Still, its objections to the language suggested worry on the part of the Islamic republic that the emphasis on compliance in the agenda text could be used against it in later substantive discussions.

A diplomat following the nuclear conference said Iran's opposition to the text reflected its concern about being pressured on its enrichment program. He said Iran's assertiveness also could suggest that it was seeing signs of compromise from the West on its refusal to freeze enrichment totally.

Comments by Iranian chief delegate Ali Ashgar Soltanieh on Tuesday appeared to support the view that Tehran was seeking to blunt any attempts to be targeted through the contentious phrasing. Soltanieh told The Associated Press his country was ready to drop its objections if the statement on compliance was expanded to specify that it also applied to disarmament by nations with nuclear weapons.

Non-Iranian delegates to the conference told the AP that most nations attending were prepared to accept an attachment to the agenda adding that stipulation. France — one of the five nuclear weapons states that has ratified the Nuclear Nonproliferation Treaty — was reluctant, however, said one of the delegates.

While the weapons states lean toward using the treaty as a way to prevent non-weapons states from acquiring nuclear arms, nonaligned and some European nations want to see more emphasis on disarmament by the United States and other countries possessing such weapons.

Cuba, which holds the influential chairmanship of the nonaligned group at the meeting, was prepared to back any Iranian demand that the agenda be reworded, said one of the diplomats. Another said Syria and Venezuela — like Cuba, at odds with the United States — were also backing Tehran.

Any rewording of the agenda itself would likely be opposed by the United States and its allies, opening a new ideological fissure at the meeting and miring it even deeper in procedural wrangling.

Several of the diplomats said much depended on whether U.S. Secretary of State Condoleezza Rice met with her Iranian counterpart at Sharm El-Sheikh, Egypt, and if so, on the tone and substance of their conversation.
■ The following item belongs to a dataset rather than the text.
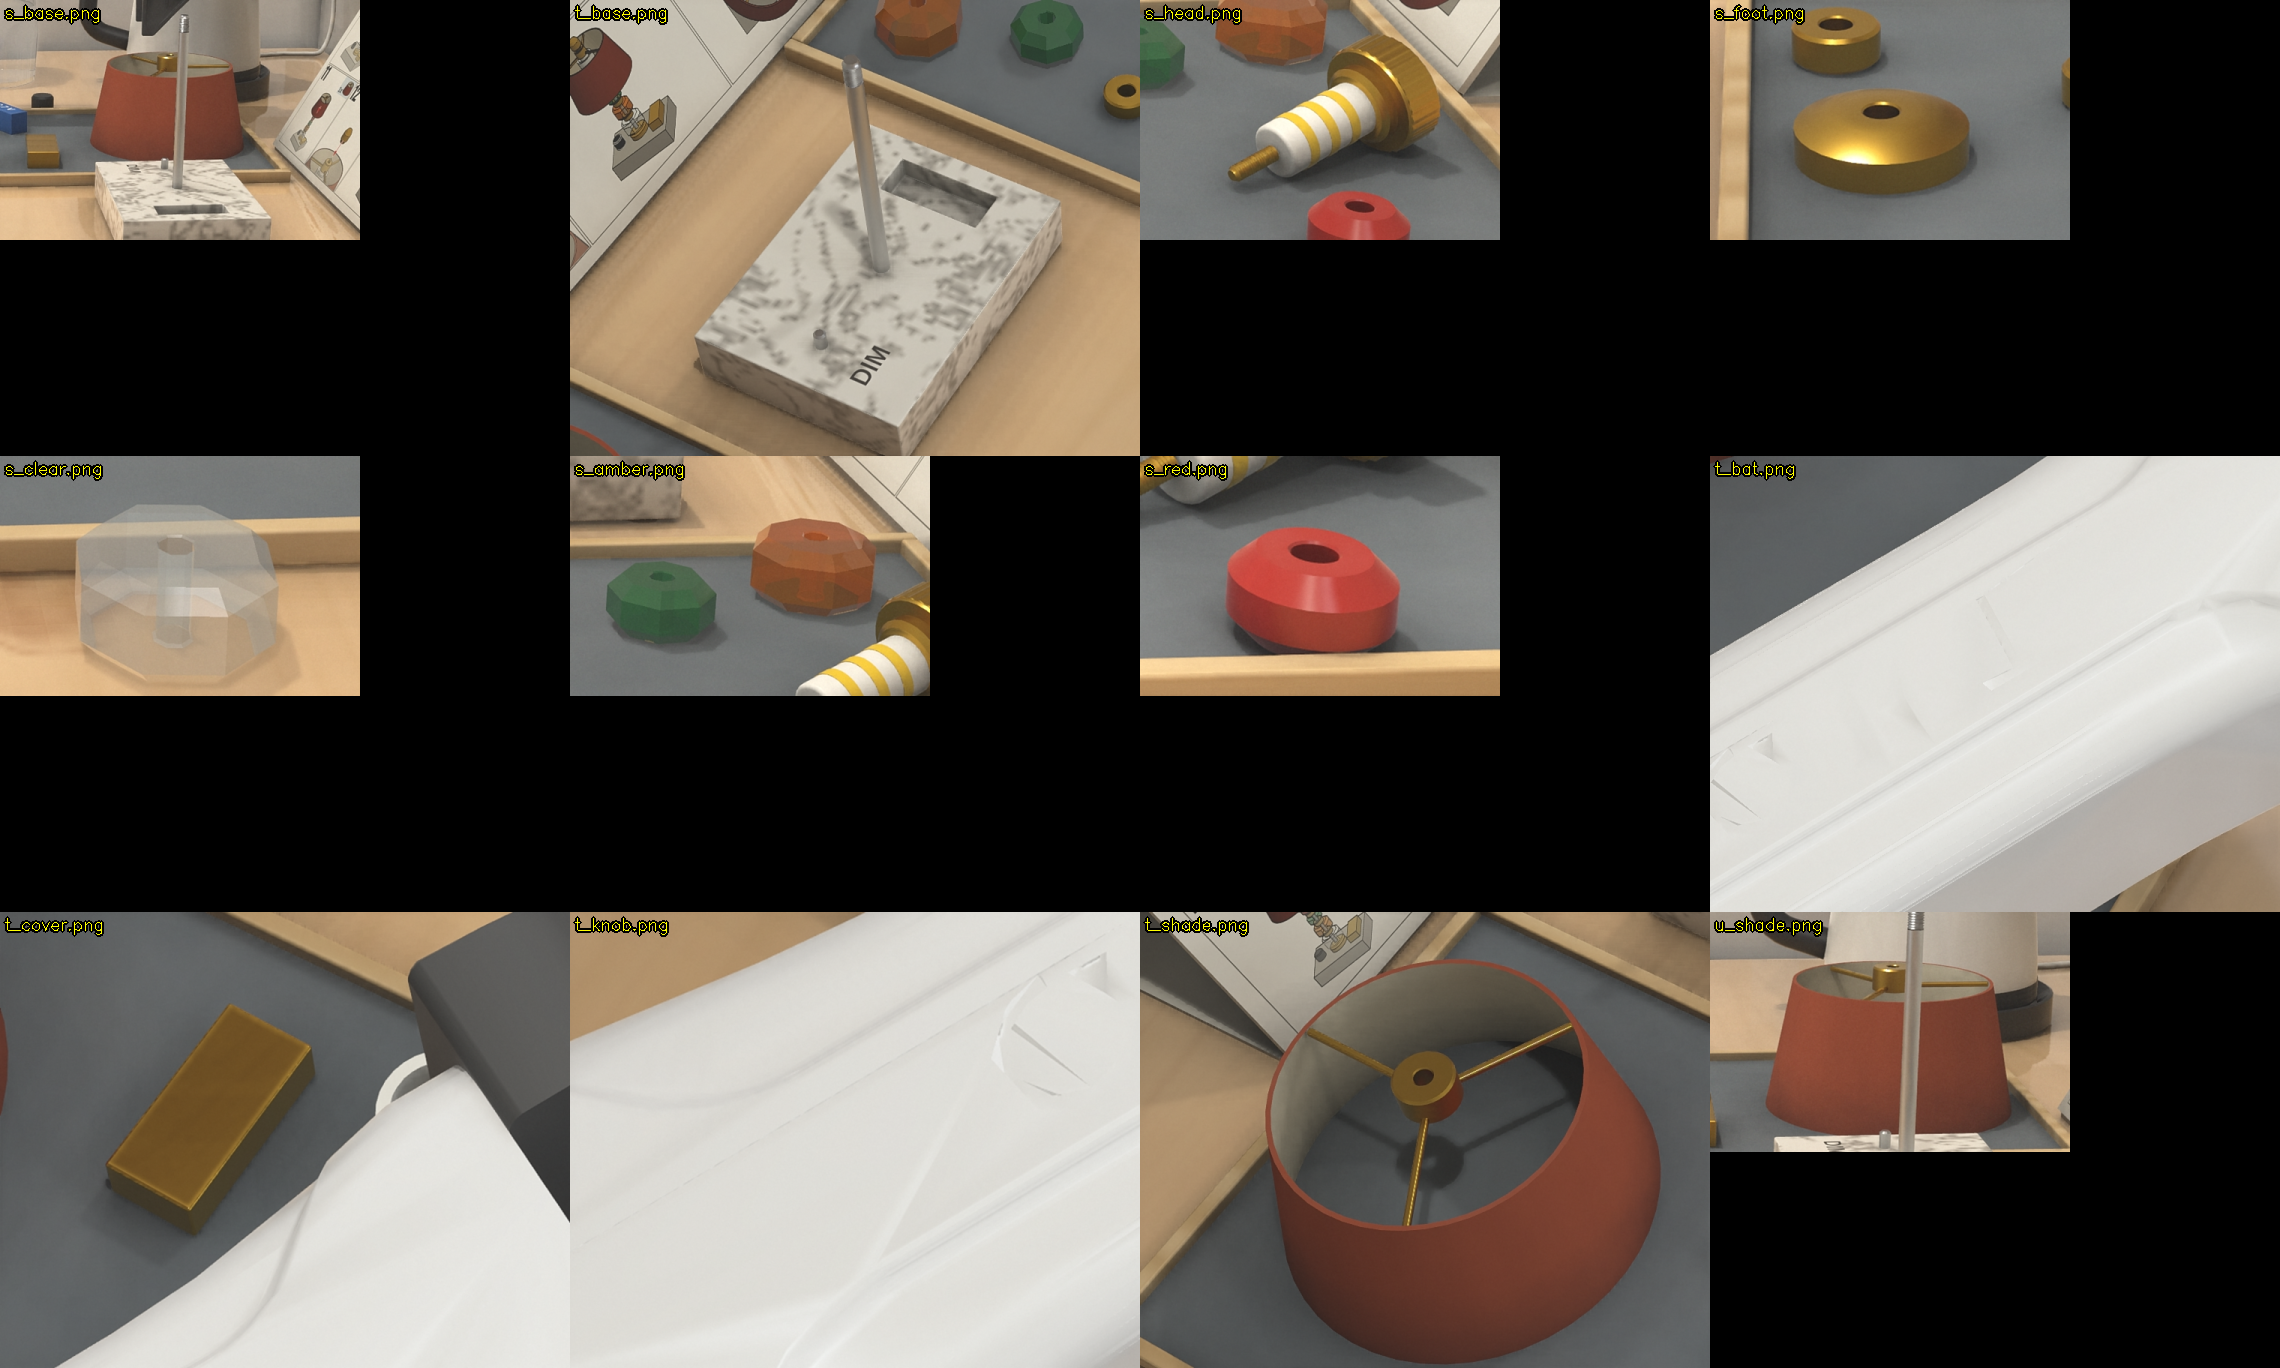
The two are attending an Iraq conference at the resort town.

Amano had postponed a planned Thursday morning session to allow time for more consultations on how to overcome the deadlock of the language.

The Nuclear Nonproliferation Treaty calls on nations to pledge not to pursue nuclear weapons in exchange for a commitment by five nuclear powers — the United States, Russia, Britain, France and China — to move toward nuclear disarmament. India and Pakistan, known nuclear weapons states, remain outside the treaty, as does Israel, which is considered to have such arms but has not acknowledged it.

Officials from some 130 of the treaty's 189 signatory countries are attending the conference, excluding North Korea.